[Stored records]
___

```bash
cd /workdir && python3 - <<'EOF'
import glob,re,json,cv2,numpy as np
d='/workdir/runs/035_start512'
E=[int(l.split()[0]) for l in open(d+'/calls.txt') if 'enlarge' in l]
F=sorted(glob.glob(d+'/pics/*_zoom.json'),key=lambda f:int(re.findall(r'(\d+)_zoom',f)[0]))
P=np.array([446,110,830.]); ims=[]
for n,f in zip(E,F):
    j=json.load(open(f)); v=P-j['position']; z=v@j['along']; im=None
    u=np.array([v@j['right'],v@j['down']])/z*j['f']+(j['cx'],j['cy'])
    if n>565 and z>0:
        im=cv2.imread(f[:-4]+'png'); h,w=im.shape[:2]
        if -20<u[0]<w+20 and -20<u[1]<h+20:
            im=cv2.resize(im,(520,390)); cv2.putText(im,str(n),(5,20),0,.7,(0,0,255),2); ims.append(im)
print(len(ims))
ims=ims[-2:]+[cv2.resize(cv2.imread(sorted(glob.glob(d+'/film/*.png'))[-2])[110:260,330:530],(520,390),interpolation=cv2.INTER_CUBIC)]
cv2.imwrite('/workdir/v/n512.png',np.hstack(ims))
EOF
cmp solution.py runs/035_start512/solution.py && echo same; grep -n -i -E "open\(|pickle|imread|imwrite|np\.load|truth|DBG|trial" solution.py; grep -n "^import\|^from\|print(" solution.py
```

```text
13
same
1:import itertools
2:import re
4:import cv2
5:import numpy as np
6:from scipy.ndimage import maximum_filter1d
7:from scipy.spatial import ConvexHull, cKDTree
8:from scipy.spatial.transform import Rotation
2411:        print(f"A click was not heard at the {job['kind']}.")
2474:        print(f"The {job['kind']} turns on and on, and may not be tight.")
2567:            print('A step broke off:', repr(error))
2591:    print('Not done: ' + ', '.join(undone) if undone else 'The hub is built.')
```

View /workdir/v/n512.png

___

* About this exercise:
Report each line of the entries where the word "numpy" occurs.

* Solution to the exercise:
import glob,re,json,cv2,numpy as np
5:import numpy as np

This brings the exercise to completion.